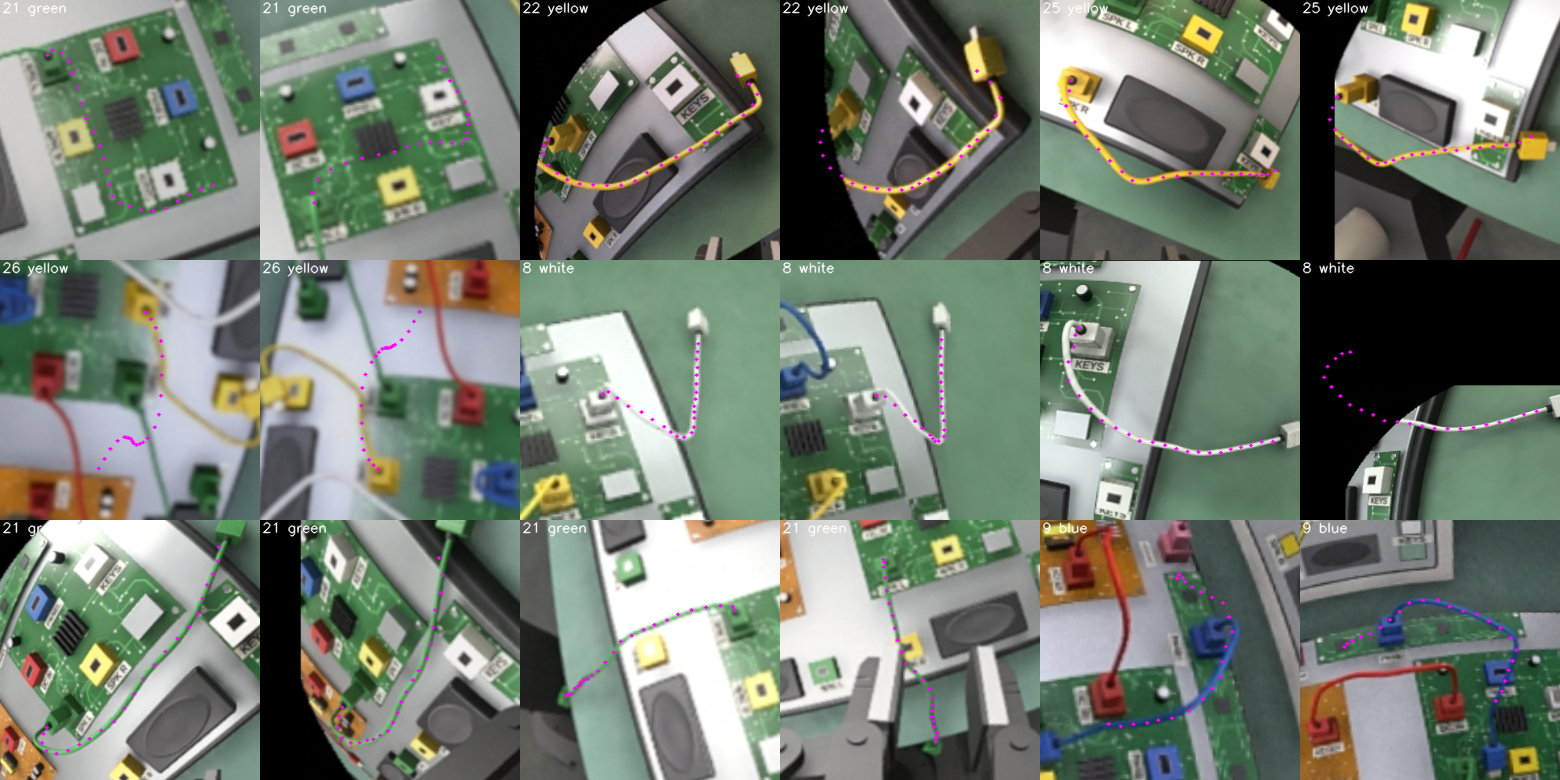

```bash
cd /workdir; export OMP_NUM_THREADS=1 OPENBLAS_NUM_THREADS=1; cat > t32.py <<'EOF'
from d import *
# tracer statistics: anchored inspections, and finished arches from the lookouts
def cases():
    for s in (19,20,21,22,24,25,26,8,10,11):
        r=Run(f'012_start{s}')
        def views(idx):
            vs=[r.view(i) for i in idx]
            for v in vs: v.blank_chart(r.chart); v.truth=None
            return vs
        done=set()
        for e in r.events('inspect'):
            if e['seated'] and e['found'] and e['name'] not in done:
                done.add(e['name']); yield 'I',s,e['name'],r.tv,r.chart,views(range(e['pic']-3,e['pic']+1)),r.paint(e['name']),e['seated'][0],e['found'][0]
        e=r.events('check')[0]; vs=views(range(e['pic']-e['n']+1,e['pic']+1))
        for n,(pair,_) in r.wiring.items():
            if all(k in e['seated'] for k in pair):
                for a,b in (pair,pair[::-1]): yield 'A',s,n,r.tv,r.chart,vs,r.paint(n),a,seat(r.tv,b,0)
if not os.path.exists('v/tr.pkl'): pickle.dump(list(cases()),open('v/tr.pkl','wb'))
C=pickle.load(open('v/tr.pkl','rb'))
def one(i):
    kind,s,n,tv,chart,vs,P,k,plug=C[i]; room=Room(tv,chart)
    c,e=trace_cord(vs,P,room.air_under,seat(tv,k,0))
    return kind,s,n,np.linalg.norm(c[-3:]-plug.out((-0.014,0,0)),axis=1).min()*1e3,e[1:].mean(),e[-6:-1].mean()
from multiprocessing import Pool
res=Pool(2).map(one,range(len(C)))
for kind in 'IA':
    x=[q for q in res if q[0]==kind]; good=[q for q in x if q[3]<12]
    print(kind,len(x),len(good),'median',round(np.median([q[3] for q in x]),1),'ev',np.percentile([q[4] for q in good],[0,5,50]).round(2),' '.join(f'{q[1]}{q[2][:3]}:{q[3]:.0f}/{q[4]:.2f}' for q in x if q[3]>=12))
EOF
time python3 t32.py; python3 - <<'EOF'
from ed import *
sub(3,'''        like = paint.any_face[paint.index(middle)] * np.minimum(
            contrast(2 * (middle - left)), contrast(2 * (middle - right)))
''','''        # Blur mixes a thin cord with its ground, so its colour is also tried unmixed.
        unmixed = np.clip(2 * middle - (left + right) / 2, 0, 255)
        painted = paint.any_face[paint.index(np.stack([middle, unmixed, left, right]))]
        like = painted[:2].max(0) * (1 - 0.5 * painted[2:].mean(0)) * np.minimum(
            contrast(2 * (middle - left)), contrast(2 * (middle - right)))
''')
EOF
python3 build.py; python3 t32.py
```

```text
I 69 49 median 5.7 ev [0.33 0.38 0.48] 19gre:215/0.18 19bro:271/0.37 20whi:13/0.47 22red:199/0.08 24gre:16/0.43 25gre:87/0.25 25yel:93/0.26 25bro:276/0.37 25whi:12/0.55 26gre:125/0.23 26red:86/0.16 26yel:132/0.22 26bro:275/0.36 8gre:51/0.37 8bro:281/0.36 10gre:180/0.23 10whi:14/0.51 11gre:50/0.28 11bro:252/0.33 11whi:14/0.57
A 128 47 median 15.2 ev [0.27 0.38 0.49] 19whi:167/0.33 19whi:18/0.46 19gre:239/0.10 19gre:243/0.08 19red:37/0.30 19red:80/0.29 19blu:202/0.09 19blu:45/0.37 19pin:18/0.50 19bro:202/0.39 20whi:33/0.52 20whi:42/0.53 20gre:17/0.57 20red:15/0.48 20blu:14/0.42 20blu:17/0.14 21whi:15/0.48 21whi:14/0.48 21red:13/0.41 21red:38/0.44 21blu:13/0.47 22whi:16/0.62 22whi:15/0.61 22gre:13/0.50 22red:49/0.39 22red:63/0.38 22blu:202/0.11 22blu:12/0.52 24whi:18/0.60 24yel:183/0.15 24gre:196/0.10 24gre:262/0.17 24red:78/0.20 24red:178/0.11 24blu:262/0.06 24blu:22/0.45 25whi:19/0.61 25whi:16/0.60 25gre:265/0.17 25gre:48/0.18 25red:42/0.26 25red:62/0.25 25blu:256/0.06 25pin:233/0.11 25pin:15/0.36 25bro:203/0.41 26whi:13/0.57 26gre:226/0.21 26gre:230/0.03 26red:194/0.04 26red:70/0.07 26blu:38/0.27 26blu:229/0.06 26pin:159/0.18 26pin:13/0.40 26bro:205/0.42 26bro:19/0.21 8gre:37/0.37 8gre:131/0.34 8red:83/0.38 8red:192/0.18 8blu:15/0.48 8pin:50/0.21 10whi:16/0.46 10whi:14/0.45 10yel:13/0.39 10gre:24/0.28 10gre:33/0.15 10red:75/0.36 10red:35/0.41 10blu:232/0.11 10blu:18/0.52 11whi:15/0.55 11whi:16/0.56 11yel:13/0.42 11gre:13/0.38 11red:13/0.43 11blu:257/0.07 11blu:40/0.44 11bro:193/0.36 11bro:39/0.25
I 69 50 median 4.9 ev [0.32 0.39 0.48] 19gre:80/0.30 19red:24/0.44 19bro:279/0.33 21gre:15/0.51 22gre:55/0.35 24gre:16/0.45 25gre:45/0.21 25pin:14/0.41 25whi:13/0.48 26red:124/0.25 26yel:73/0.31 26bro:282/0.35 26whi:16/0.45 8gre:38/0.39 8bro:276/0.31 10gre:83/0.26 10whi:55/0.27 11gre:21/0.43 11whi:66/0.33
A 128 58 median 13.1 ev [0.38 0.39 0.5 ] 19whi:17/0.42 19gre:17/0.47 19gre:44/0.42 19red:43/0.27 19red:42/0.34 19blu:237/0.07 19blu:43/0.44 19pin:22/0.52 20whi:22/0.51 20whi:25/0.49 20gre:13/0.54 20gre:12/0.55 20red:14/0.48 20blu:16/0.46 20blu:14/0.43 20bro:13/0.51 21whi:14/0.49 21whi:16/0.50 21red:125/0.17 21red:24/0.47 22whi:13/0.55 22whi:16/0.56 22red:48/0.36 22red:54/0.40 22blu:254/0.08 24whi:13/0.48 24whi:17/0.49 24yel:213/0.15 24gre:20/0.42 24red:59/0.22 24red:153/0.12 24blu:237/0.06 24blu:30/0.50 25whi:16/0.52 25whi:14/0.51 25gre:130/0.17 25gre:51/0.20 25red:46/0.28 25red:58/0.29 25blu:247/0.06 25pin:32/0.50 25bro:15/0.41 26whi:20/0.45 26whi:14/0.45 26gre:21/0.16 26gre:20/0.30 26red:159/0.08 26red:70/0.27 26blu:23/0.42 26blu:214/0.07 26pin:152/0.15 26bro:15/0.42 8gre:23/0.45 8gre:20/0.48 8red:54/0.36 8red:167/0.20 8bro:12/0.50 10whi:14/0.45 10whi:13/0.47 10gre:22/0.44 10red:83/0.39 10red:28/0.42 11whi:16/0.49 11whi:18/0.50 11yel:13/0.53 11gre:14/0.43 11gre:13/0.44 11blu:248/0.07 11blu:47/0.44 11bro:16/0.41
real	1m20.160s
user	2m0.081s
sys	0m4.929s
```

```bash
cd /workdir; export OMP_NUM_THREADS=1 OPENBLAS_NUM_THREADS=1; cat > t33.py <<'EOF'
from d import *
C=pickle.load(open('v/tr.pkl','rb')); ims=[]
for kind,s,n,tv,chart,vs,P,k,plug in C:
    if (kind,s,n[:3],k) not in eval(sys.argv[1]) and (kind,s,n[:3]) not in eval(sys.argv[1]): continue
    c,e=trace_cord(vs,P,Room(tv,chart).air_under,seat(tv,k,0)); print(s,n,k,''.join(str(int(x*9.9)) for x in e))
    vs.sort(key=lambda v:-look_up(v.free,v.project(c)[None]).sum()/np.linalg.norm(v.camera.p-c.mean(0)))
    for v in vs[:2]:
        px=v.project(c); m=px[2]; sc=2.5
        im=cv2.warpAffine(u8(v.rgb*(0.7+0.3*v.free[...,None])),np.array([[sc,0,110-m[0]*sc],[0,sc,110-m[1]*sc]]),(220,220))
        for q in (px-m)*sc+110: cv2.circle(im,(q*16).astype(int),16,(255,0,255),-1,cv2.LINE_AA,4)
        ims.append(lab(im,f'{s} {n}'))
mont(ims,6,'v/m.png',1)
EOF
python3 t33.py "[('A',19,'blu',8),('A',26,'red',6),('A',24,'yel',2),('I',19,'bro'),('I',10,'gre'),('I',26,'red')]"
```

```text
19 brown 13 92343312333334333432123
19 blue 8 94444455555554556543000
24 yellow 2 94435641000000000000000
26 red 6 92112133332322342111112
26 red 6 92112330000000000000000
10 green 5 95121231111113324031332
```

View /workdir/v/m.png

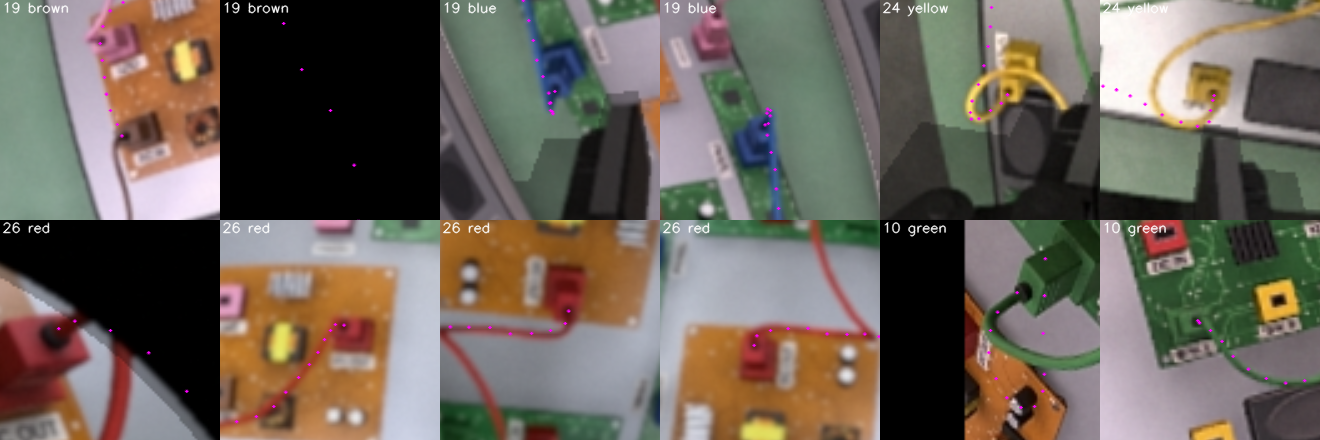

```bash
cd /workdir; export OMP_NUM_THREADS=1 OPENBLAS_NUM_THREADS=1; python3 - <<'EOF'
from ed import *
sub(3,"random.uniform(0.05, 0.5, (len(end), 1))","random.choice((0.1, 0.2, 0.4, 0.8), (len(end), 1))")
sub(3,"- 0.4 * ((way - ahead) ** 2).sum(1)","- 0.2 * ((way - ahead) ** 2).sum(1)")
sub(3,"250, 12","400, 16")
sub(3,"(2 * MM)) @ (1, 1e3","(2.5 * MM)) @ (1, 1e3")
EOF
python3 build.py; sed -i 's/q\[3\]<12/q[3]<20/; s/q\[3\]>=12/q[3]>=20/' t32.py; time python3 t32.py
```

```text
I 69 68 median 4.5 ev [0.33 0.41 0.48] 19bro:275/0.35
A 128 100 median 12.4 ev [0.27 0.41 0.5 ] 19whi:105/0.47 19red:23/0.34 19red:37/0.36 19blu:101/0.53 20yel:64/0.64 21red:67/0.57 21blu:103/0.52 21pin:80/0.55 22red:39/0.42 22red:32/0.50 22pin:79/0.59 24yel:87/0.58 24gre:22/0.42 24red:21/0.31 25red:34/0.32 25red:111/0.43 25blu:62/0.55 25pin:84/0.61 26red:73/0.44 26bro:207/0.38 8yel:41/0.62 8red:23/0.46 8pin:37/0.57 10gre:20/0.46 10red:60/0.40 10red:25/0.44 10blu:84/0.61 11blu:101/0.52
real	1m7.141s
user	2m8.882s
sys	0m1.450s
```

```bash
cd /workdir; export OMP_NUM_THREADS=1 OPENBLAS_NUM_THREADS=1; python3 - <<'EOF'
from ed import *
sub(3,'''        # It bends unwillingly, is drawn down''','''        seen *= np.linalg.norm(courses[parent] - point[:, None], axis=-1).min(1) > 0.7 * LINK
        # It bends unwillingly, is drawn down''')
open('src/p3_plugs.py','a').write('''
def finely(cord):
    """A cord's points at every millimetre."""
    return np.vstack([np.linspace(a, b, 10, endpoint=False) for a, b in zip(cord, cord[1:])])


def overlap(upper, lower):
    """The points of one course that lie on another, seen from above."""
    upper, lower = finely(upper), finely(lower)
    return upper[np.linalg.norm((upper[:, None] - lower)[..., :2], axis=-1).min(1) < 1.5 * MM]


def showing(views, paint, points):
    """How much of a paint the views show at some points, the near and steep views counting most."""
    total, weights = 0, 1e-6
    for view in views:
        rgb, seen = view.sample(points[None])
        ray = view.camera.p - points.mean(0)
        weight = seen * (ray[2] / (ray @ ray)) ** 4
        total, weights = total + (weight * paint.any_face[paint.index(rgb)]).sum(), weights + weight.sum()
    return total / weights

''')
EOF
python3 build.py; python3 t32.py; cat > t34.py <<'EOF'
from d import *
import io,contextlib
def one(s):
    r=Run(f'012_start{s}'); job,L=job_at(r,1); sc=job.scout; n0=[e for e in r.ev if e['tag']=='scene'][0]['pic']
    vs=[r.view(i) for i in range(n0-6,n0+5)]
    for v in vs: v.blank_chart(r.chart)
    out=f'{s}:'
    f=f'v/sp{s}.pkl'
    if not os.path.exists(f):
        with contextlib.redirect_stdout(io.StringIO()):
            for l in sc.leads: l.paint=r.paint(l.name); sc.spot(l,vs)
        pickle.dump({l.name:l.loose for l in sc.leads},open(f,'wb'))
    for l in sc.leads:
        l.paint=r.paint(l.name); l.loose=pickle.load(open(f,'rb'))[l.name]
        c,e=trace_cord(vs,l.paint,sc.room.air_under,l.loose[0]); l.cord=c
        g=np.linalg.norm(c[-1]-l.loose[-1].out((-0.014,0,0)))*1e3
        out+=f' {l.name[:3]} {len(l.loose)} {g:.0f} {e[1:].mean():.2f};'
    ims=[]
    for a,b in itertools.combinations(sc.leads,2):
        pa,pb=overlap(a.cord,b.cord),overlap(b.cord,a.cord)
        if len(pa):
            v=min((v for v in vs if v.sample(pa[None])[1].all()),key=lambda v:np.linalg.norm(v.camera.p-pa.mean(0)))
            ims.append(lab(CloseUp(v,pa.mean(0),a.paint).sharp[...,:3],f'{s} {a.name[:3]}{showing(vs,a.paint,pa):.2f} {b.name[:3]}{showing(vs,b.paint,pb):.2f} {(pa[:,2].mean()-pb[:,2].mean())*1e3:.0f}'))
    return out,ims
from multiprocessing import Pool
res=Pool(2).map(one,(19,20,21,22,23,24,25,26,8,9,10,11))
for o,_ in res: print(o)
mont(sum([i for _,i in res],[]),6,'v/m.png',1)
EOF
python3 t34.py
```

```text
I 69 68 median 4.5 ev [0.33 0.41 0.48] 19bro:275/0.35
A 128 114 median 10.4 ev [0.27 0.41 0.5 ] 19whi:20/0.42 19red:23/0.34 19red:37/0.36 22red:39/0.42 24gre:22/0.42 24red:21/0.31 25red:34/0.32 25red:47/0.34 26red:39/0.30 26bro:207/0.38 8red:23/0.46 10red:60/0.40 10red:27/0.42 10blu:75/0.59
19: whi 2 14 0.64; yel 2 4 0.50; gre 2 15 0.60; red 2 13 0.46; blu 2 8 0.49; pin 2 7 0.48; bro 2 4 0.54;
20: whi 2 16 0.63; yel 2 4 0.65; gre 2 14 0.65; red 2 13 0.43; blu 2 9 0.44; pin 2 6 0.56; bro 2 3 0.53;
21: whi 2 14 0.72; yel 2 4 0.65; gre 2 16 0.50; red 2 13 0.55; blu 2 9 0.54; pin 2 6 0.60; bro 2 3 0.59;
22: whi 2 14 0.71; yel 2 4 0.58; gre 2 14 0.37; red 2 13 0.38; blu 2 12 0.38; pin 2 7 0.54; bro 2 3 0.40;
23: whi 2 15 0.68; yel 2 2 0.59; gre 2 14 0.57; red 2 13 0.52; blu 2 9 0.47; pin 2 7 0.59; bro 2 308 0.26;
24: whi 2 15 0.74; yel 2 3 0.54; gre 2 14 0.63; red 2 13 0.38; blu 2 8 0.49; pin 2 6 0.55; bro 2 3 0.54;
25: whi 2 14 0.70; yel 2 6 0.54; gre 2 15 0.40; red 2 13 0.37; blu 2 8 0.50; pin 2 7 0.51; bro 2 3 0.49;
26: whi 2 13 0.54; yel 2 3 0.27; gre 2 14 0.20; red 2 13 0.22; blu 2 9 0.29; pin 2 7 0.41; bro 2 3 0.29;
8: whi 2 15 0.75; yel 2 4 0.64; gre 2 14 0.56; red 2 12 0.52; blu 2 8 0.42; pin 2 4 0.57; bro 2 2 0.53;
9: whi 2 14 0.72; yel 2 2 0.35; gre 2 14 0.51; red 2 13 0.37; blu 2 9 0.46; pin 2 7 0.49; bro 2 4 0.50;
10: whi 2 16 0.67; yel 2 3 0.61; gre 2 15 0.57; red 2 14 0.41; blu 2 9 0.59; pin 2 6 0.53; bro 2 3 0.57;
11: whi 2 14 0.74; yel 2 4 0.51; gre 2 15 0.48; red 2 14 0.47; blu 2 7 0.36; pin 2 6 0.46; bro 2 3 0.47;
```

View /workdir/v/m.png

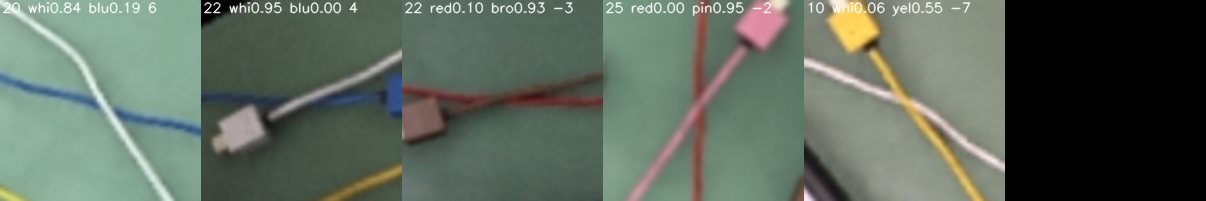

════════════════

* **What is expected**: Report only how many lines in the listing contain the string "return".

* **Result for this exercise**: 6